国土交通省調査で判明:過疎地域集落の40%が高齢化深刻、5年間で人口7.5%減少

国土交通省と総務省が合同で実施した「過疎地域等における集落の状況に関する現況把握調査」の結果が8月8日に発表されました。令和6年4月時点での調査では、条件不利地域の集落において高齢化が急速に進行し、住民の半数以上が65歳以上となる集落が4割を超えるという深刻な状況が明らかになりました。

調査の実施内容
今回の調査は、前回の令和元年度調査から5年ぶりの実施となります。全国1,085市町村の条件不利地域を対象とし、令和6年10月3日から12月24日にかけて調査票の配布・回収を行いました。

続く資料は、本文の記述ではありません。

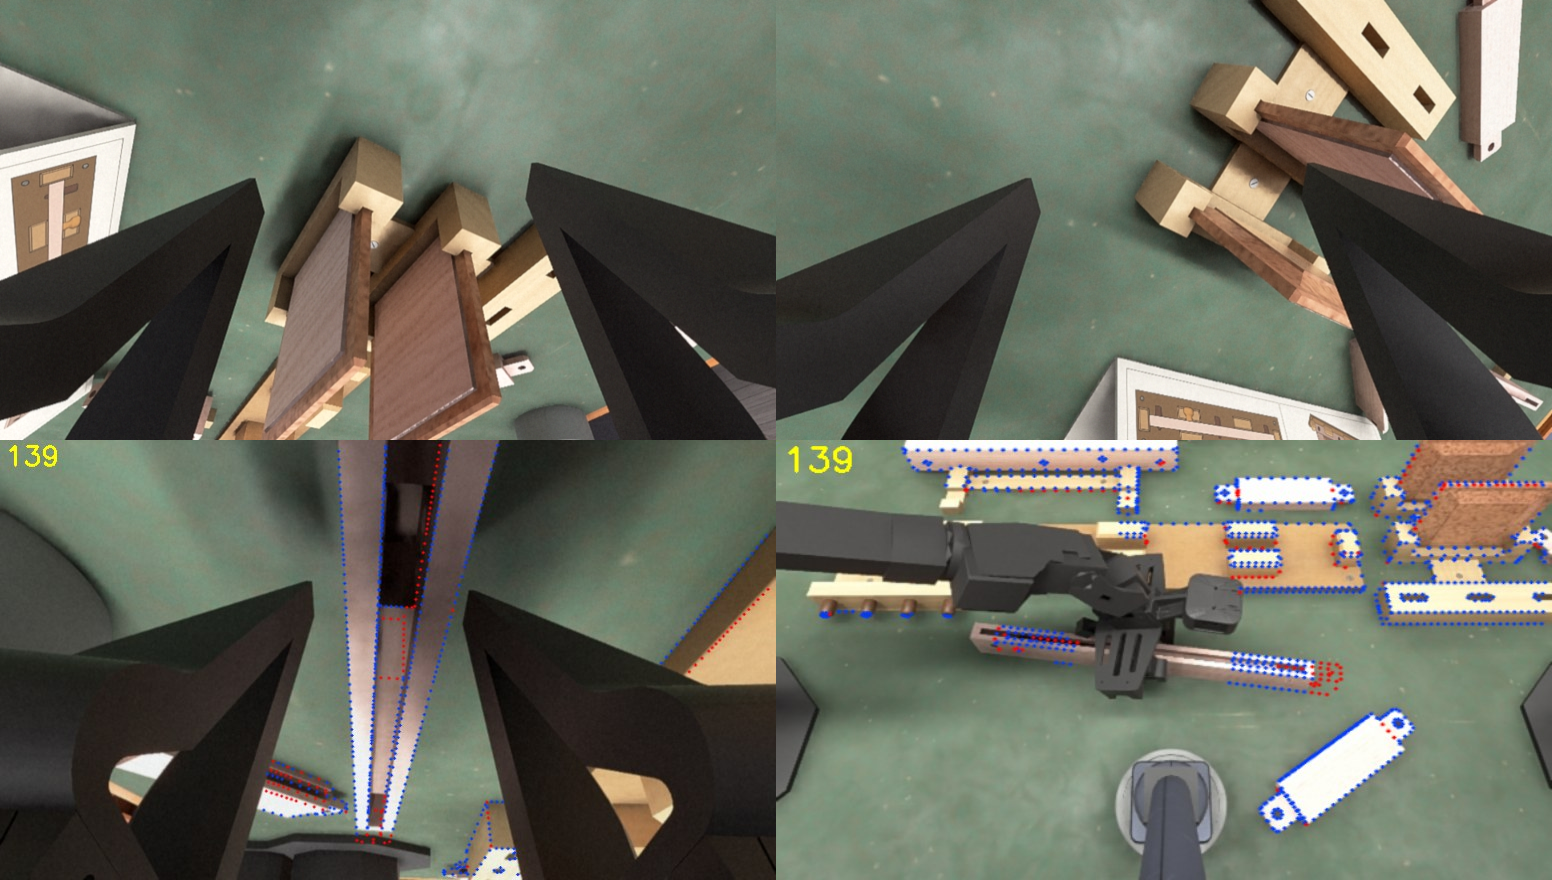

調査対象となった条件不利地域には、以下の地域が含まれています。
・過疎地域の持続的発展の支援に関する特別措置法に基づく過疎地域
・山村振興法に基づく振興山村を有する市町村
・離島振興法に基づく離島振興対策実施地域を有する市町村
・半島振興法に基づく半島振興対策実施地域を有する市町村
・豪雪地帯対策特別措置法に基づく特別豪雪地帯を有する市町村
高齢化率が急激に上昇
調査結果によると、令和6年4月時点で条件不利地域には78,485の集落が存在し、総人口は1,432.9万人となっています。1つの集落あたりの平均人口は184.9人でした。
特に注目すべきは高齢化の進行状況です。住民の半数以上が65歳以上となっている集落の割合は40.2%に達し、前回調査の29.2%から10ポイント以上の大幅な増加を記録しました。これは全国平均の高齢化率の上昇(28.4%から29.3%)を大きく上回るペースです。
集落数・人口ともに減少傾向
前回調査と比較可能な1,038市町村における変化を見ると、5年間での減少幅が顕著に表れています。
集落数は76,015から75,321へと694集落減少し、減少率は0.9%となりました。集落人口は1,447.8万人から1,339.7万人へと108.1万人減少し、減少率は7.5%に達しています。1集落あたりの平均人口も194.8人から180.2人へと14.6人減少しました。
集落数の減少内訳を詳しく見ると、無人化した集落が296集落、集落再編により減少した集落が617集落ありました。一方で新たに誕生した集落も219集落ありました。
将来予測で存続への不安増大
市町村による各集落の将来動向予測では、「当面存続」と回答した集落の割合が73.8%となり、前回調査の86.3%から12.5ポイント減少しました。
「いずれ無人化」すると予測される集落は4.2%、「10年以内に無人化」すると予測される集落は0.6%となっています。前回調査で「10年以内に無人化する可能性がある」とされた499集落のうち、実際に5年間で無人化したのは63集落(12.6%)でした。
交通手段とインフラの課題
無人化が危惧される集落では、市町村中心部への交通手段として、デマンドバスや乗合タクシーの利用が35.5%と最も多く、前回調査から5.9ポイント増加しています。公営路線バスは28.6%、民営路線バスは21.6%となっており、いずれも前回調査から減少しています。
インフラの管理状況も深刻で、無人化が危惧される集落の64.5%で空き家の管理が不十分な状況にあります。また、47.1%の集落で道路や用排水路、河川等の管理が不十分または荒廃している状況が確認されました。
生活サービス機能の格差拡大
12の生活サービス機能の立地状況を調査したところ、無人化が危惧される集落では、当面存続するとみられる集落と比較してすべてのサービスで立地割合が低いことが判明しました。
特に格差が大きいサービスは以下の通りです。
・商店・スーパー:無人化危惧集落3.6%、存続集落22.9%(差19.3ポイント)
飲食店・喫茶店:無人化危惧集落5.8%、存続集落20.9%(差15.1ポイント)
ATM:無人化危惧集落2.5%、存続集落12.0%(差9.5ポイント)
病院・診療所:無人化危惧集落1.7%、存続集落9.4%(差7.7ポイント)
サポート人材の活用拡大
一方で明るい材料もあります。集落支援員の活動する集落の割合は28.8%となり、前回調査の19.3%から9.5ポイント増加しました。地域おこし協力隊等の活動する集落も22.0%となり、2.1ポイント増加しています。
今回の調査結果は、過疎地域等における集落の実態を明らかにするもので、国土交通省の公表する報告書や概要は今後の地域政策立案に活用される予定です。